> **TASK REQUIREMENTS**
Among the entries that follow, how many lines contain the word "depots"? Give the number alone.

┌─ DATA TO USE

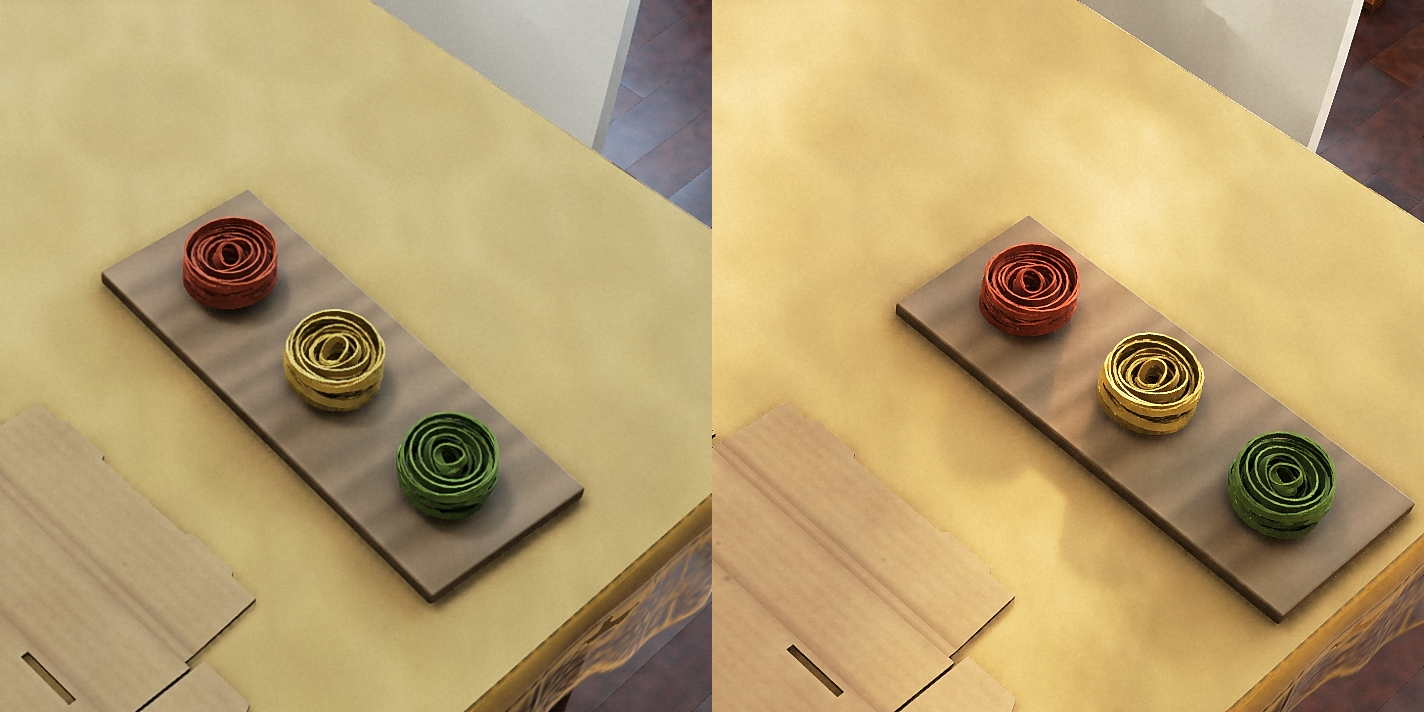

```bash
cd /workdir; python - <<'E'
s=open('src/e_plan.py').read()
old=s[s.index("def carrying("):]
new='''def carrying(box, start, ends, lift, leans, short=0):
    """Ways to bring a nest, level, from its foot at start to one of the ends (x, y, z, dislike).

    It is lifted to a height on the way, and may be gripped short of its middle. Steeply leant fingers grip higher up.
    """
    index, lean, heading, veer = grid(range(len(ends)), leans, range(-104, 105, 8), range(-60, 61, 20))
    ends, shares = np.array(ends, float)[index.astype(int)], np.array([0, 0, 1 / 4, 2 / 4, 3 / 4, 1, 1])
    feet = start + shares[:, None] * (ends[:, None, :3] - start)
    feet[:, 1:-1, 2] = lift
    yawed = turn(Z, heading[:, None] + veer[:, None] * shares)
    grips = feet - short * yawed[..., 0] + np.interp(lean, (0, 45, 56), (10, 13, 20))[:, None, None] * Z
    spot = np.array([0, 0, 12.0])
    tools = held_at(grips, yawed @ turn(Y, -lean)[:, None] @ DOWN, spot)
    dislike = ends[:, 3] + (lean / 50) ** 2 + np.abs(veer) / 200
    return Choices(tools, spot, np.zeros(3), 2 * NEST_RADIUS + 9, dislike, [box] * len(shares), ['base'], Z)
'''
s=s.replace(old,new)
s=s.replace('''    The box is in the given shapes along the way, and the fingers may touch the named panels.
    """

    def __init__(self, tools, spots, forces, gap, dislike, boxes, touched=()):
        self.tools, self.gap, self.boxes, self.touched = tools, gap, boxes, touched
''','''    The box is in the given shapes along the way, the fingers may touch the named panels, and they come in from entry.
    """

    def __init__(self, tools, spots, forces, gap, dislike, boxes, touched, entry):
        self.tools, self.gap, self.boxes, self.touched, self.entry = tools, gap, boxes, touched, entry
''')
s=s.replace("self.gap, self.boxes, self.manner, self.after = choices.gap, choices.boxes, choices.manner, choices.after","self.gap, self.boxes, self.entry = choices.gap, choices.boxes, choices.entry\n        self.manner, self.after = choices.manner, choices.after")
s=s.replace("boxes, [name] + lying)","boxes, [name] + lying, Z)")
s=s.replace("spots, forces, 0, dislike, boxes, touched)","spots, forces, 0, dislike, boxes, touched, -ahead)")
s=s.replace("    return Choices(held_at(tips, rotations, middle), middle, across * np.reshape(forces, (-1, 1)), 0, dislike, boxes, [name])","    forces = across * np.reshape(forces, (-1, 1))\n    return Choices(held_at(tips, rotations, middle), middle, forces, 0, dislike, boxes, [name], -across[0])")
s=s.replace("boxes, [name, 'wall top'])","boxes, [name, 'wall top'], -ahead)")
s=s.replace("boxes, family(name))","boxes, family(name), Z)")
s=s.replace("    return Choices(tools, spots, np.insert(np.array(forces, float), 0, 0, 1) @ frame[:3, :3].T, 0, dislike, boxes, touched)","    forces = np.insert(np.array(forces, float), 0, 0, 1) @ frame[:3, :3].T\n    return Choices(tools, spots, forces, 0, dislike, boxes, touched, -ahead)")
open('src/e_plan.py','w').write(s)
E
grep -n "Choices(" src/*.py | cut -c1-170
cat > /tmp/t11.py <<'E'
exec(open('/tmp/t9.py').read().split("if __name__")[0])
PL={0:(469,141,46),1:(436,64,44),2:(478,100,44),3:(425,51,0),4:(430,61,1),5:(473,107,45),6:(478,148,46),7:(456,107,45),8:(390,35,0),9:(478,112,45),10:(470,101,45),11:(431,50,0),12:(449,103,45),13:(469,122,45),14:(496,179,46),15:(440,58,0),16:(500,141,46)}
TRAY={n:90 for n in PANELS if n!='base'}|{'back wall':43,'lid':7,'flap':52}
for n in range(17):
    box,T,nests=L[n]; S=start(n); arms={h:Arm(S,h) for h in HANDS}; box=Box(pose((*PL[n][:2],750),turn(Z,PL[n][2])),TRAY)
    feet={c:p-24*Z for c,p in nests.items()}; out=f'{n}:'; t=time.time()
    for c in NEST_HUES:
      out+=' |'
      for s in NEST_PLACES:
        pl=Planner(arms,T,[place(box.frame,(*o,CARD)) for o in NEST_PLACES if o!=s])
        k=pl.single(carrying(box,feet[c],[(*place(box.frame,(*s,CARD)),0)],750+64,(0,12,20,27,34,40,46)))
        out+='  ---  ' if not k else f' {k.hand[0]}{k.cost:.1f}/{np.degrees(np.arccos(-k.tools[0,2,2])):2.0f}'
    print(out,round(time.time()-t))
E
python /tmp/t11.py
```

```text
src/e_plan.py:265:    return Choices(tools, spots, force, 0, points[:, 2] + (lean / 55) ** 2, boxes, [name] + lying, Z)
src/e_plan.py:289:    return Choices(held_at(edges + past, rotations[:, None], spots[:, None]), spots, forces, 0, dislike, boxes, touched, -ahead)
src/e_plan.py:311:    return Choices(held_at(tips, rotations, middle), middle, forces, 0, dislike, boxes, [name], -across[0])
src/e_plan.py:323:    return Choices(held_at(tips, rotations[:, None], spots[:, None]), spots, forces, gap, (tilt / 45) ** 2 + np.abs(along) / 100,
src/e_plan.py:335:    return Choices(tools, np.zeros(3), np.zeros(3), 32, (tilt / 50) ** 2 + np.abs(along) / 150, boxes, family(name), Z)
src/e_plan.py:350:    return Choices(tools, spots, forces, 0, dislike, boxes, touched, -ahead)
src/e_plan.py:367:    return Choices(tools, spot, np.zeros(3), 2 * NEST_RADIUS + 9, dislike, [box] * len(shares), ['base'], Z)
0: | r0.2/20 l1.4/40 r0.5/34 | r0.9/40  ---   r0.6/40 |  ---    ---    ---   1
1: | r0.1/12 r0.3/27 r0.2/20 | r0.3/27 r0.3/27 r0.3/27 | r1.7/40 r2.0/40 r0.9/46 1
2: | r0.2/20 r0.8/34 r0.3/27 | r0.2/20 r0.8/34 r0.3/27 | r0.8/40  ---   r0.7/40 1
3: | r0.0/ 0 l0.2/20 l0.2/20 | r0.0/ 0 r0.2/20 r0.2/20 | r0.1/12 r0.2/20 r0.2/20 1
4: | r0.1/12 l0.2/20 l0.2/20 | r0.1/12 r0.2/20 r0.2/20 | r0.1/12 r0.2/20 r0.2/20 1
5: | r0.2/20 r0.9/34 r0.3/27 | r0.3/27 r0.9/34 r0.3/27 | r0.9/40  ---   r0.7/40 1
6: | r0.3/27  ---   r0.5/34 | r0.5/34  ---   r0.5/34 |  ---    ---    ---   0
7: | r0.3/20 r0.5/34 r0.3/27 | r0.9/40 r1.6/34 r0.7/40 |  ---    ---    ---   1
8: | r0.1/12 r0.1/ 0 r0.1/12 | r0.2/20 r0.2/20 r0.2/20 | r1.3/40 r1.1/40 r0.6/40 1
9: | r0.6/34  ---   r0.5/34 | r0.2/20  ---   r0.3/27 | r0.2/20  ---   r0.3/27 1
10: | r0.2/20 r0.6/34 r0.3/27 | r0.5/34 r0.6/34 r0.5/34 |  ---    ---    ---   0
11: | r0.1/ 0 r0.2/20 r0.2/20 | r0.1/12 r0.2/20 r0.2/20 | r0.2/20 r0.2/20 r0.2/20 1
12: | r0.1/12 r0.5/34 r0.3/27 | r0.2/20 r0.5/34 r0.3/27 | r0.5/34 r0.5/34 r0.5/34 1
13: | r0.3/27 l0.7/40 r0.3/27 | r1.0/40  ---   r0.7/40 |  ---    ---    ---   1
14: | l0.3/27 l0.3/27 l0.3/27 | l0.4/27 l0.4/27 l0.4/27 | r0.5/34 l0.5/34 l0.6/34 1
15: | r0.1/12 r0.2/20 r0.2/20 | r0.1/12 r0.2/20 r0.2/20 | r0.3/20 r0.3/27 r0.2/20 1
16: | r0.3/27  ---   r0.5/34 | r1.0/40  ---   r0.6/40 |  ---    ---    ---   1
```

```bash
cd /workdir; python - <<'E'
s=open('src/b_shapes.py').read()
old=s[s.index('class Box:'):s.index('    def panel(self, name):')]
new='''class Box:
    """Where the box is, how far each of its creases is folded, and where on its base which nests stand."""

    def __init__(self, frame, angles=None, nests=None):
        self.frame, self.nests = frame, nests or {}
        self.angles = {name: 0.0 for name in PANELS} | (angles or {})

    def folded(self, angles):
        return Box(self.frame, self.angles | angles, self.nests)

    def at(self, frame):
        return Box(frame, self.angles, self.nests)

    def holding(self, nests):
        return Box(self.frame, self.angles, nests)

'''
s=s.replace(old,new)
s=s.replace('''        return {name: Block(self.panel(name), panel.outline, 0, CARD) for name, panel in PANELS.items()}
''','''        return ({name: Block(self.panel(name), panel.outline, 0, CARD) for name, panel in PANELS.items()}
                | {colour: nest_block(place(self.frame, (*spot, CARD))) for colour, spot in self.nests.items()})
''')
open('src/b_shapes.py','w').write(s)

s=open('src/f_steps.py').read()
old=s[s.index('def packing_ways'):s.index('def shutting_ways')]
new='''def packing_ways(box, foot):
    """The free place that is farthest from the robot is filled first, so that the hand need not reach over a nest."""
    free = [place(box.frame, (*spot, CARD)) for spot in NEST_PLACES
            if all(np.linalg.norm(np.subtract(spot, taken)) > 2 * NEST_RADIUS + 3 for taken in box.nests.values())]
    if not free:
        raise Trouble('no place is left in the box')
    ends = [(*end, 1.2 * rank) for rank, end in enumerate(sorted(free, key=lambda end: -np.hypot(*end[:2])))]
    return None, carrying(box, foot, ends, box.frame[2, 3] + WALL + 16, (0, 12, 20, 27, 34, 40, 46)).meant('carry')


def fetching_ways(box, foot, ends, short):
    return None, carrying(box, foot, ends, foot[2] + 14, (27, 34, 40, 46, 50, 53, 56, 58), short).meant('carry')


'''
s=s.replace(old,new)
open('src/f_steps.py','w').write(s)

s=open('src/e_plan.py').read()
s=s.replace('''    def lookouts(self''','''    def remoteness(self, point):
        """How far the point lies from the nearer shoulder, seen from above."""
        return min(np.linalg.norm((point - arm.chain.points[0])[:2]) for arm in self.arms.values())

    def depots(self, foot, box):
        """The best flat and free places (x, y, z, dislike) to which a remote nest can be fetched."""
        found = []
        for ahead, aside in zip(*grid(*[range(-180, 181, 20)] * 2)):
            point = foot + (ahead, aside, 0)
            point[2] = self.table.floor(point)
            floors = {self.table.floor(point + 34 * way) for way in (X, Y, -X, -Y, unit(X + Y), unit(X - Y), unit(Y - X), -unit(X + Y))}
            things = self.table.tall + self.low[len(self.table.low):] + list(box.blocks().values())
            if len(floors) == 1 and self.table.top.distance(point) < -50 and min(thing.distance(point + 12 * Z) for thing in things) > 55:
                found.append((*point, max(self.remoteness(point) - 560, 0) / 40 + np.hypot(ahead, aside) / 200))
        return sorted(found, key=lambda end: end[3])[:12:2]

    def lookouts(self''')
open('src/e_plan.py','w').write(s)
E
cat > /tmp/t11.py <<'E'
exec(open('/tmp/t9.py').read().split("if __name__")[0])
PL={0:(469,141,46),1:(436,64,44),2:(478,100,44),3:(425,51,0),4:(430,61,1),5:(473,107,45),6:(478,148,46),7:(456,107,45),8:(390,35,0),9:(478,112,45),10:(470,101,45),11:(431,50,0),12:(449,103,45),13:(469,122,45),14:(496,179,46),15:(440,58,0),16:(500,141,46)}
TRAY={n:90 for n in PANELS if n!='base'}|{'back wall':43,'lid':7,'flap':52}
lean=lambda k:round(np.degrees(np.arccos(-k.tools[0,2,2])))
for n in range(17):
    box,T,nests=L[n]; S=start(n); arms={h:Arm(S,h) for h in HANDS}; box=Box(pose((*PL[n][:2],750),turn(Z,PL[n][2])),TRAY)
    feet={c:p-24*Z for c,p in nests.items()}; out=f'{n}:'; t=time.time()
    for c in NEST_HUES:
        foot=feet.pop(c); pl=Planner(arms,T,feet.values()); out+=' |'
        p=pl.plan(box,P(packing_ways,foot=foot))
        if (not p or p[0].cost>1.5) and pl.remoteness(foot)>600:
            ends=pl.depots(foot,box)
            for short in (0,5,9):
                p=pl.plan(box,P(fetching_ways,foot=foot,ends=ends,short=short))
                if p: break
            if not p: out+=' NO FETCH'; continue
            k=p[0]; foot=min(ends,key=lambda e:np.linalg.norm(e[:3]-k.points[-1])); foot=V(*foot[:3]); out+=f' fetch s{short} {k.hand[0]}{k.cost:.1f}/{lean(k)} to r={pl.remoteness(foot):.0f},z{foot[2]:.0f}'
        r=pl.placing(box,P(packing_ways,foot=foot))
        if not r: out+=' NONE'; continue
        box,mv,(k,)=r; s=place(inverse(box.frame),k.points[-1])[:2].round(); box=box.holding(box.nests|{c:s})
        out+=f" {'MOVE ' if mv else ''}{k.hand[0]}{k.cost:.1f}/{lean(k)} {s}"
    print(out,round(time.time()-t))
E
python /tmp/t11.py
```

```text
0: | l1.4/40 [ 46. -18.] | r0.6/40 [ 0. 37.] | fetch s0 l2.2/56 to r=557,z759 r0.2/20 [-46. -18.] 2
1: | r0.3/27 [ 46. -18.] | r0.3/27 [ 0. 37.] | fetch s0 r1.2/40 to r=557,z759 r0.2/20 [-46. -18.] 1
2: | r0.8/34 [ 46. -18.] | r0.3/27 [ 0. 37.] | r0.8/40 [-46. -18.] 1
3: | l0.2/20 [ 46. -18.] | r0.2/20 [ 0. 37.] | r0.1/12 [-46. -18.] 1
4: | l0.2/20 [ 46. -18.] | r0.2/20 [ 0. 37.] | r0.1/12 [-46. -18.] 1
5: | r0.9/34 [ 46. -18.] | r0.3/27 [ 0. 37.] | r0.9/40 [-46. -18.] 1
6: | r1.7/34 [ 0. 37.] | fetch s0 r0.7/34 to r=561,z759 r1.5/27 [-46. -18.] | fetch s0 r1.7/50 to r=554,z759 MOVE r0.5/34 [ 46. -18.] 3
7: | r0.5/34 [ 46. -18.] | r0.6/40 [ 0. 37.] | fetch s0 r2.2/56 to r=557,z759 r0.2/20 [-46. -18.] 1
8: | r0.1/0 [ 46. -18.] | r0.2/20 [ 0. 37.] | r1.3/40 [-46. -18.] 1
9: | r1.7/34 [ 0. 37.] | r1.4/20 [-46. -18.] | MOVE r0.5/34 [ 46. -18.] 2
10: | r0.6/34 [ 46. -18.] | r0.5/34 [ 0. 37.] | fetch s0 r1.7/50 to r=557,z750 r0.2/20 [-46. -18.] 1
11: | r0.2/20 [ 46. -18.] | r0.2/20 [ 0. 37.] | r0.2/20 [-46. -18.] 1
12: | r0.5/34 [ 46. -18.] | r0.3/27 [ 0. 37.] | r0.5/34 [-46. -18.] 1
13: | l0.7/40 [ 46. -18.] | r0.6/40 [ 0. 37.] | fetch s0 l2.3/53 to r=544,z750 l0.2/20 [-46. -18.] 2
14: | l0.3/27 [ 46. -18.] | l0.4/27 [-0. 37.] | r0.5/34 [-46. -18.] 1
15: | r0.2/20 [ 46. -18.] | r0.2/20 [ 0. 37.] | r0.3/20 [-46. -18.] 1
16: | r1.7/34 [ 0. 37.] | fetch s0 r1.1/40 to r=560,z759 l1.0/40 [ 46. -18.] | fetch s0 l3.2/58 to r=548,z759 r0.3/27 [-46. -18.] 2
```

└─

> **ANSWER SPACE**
2